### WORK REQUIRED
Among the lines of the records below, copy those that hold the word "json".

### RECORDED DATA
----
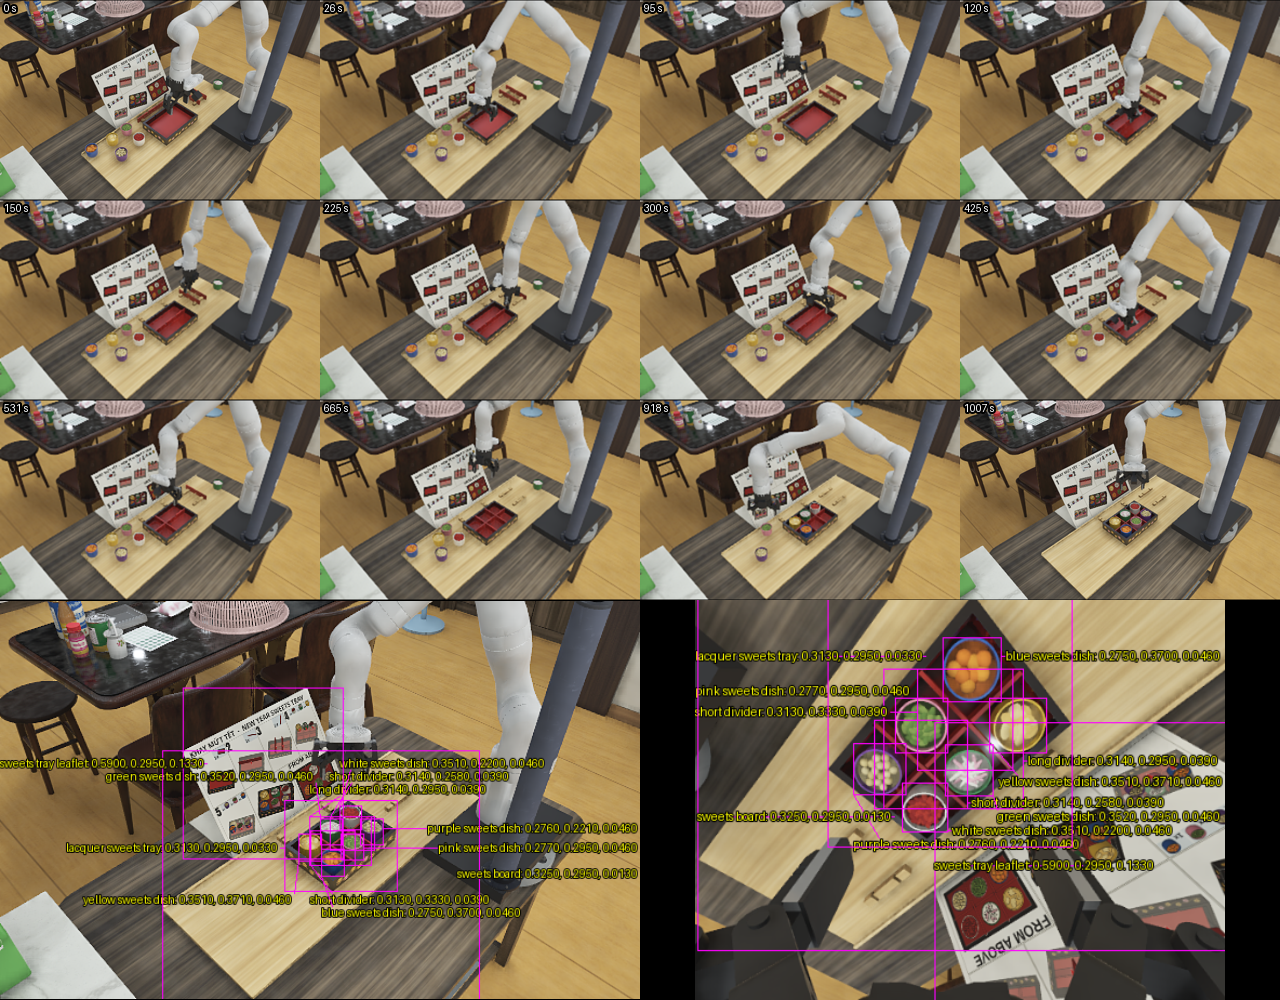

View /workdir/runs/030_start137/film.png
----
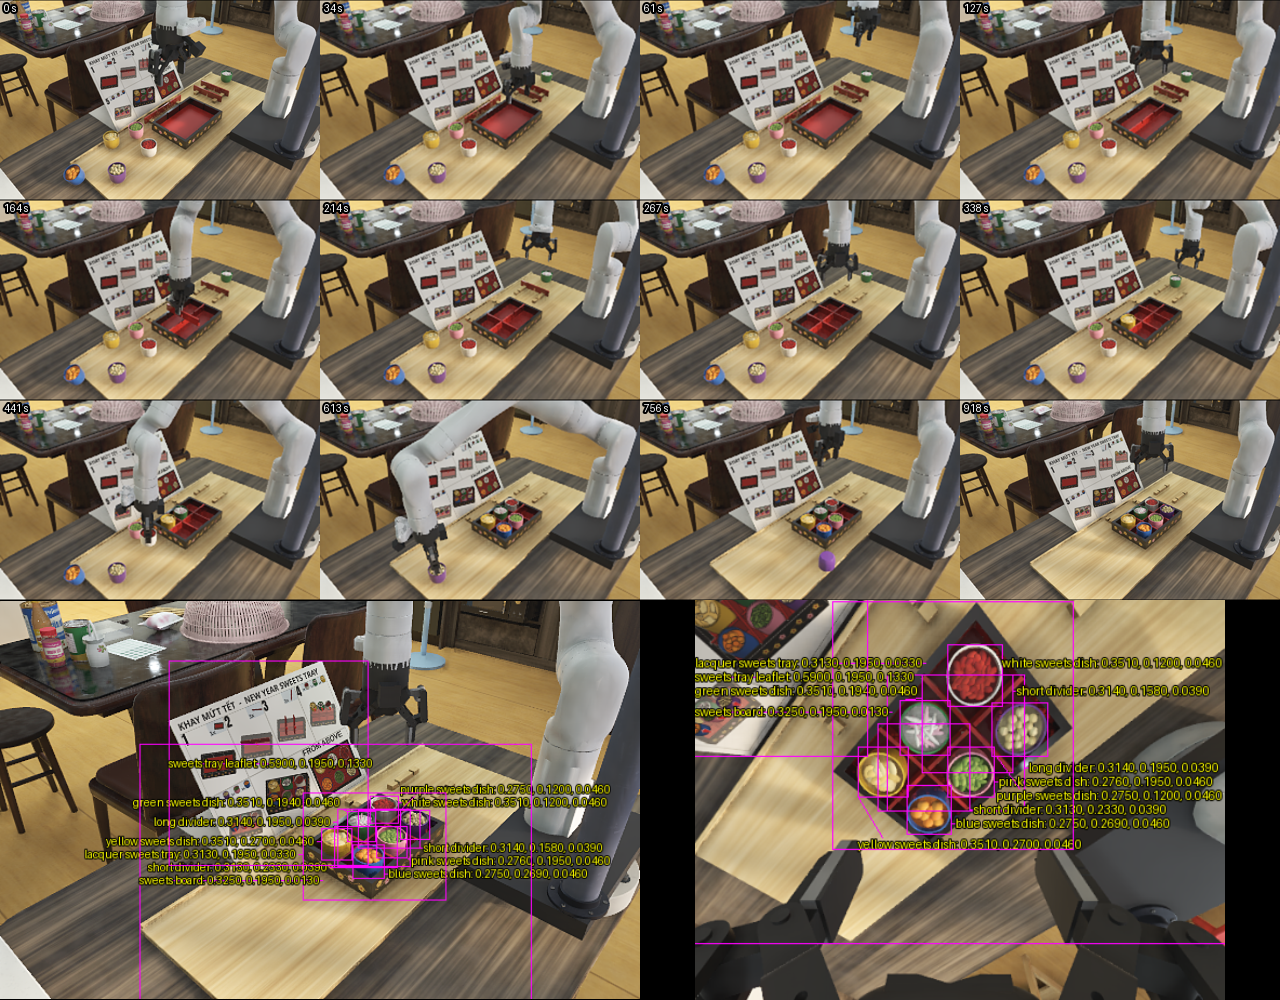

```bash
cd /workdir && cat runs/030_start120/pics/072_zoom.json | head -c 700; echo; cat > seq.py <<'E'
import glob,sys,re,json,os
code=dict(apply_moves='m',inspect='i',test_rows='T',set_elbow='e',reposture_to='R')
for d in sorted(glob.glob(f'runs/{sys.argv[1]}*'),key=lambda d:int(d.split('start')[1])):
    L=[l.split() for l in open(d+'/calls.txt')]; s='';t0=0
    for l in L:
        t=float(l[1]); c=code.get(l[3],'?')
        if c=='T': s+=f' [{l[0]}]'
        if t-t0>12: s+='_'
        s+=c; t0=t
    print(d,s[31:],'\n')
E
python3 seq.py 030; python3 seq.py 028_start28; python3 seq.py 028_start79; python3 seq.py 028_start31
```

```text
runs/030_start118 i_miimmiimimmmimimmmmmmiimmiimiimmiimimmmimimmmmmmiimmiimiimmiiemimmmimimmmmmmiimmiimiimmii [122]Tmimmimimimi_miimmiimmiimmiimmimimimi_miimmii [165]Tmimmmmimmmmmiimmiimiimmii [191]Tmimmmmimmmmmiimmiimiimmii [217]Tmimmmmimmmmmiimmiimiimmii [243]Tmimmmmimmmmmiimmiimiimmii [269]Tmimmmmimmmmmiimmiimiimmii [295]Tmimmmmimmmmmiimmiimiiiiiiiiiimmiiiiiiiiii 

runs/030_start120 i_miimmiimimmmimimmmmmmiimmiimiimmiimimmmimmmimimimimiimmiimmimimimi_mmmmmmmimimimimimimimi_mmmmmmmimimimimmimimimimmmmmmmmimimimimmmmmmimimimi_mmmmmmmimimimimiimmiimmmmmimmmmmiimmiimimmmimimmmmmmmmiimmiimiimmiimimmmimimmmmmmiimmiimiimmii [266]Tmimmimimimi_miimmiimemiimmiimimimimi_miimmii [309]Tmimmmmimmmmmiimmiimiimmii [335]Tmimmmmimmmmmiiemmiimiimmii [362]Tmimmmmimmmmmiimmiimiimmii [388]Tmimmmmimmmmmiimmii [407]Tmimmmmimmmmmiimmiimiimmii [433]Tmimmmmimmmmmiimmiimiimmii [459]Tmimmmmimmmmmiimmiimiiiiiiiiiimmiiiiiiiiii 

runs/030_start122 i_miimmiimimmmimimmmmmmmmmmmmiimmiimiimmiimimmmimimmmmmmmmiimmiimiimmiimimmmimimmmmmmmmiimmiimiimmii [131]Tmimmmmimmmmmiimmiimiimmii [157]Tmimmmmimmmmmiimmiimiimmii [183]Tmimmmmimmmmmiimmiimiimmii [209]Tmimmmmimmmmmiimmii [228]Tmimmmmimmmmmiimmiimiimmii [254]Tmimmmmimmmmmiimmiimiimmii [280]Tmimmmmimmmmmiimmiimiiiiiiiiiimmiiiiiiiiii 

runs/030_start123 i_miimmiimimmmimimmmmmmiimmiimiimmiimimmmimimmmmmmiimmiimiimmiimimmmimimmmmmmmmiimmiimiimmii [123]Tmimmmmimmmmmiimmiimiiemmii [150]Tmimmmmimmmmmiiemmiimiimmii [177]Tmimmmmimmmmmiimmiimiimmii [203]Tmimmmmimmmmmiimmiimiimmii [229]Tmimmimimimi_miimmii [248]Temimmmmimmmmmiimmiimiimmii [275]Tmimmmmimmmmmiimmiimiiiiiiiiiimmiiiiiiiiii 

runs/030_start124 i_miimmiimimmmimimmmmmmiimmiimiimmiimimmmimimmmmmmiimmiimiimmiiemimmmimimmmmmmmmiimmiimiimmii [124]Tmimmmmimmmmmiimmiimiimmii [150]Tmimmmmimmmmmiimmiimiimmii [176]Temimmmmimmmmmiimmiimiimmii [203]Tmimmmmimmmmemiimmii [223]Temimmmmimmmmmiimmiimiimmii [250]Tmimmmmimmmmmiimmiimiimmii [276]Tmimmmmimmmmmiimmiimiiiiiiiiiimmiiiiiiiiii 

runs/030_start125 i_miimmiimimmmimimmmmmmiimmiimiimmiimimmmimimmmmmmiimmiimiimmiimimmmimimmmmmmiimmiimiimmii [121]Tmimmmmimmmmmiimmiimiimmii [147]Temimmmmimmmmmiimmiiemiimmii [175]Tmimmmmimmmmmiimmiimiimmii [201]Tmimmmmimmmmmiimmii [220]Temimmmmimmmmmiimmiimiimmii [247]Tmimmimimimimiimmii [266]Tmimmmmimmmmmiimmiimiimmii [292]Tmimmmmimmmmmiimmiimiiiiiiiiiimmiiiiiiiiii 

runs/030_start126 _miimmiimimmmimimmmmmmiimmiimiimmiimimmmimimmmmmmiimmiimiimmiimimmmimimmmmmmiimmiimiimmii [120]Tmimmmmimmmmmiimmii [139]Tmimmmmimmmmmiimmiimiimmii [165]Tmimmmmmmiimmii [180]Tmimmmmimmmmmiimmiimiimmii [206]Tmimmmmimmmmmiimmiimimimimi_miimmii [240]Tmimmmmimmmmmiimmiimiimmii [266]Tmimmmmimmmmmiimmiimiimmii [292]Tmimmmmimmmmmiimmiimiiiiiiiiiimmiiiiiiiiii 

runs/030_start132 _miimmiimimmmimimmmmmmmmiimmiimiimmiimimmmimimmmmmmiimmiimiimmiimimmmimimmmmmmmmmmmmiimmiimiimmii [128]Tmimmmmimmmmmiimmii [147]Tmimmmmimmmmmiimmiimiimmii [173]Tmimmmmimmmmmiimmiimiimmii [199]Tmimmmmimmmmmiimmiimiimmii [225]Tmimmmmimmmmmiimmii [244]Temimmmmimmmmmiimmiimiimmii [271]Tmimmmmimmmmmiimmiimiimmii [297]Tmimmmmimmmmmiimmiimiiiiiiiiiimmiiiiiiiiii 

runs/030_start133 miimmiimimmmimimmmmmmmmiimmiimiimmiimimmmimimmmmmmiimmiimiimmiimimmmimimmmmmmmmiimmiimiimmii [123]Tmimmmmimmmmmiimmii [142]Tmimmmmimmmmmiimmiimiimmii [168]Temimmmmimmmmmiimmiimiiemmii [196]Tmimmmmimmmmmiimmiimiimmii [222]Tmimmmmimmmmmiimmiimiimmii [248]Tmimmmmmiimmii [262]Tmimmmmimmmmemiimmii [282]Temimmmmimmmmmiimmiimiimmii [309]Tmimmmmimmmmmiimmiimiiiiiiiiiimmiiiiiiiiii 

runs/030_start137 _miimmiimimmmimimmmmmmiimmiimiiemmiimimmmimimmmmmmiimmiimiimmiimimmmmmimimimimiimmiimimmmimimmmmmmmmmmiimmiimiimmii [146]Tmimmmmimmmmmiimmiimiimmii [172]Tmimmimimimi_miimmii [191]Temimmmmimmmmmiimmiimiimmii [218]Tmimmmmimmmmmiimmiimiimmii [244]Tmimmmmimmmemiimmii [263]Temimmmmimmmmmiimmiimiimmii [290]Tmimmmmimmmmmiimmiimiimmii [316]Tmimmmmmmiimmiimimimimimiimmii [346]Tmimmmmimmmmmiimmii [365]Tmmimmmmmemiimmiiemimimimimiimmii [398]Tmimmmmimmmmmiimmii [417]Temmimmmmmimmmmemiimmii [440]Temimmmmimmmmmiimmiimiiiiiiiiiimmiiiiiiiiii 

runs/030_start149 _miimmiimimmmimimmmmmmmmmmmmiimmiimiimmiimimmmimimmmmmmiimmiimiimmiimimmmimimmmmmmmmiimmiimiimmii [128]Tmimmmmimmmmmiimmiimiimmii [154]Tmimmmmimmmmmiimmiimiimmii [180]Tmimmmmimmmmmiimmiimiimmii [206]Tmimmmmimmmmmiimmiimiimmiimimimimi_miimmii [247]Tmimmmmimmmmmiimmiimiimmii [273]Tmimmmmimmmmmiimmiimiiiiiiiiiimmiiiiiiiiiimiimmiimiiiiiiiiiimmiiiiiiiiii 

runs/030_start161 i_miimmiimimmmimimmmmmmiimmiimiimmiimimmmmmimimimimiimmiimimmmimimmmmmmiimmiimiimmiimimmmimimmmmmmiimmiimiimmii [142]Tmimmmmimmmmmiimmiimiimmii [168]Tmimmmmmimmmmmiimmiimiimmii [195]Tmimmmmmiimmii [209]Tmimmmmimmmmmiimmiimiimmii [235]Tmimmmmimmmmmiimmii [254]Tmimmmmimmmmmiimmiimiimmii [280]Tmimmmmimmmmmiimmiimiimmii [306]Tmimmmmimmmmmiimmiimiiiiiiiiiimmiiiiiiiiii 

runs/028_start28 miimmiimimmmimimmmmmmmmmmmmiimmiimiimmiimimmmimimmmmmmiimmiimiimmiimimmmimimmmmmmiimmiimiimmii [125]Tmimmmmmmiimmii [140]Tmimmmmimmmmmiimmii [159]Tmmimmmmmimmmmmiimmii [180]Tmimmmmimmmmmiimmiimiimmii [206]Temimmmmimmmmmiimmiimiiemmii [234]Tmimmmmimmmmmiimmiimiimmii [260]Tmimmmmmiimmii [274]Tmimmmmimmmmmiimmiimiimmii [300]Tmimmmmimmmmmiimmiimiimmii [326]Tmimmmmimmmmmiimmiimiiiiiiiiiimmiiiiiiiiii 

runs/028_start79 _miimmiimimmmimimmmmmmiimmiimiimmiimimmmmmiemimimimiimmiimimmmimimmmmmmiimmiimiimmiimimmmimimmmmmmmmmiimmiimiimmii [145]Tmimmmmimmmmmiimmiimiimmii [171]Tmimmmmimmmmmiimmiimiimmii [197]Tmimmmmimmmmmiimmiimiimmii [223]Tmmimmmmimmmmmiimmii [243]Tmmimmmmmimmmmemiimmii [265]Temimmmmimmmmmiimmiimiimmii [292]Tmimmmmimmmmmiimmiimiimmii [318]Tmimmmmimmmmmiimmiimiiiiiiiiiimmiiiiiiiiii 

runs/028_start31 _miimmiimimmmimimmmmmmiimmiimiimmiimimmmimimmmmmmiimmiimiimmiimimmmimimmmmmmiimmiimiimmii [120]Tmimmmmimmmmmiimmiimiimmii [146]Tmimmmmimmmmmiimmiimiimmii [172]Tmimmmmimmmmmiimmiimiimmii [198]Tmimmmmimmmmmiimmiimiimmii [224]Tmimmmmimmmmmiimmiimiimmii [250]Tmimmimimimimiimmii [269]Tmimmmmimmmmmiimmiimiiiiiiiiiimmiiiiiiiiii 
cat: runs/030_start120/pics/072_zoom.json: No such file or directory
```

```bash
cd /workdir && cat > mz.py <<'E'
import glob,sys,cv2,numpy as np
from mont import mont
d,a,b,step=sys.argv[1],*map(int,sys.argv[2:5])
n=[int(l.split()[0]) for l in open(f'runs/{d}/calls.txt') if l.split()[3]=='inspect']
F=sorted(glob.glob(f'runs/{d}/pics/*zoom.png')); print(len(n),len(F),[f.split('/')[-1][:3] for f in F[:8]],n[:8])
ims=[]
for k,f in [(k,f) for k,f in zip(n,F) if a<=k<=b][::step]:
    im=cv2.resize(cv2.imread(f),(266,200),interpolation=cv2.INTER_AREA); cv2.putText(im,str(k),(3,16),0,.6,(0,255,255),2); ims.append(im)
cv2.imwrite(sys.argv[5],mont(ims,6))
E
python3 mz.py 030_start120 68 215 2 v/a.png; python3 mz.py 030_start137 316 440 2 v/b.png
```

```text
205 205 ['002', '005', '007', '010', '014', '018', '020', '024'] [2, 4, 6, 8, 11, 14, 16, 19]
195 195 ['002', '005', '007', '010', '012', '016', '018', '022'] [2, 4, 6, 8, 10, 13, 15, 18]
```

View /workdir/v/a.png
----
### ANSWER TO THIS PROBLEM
cd /workdir && cat runs/030_start120/pics/072_zoom.json | head -c 700; echo; cat > seq.py <<'E'
import glob,sys,re,json,os
cat: runs/030_start120/pics/072_zoom.json: No such file or directory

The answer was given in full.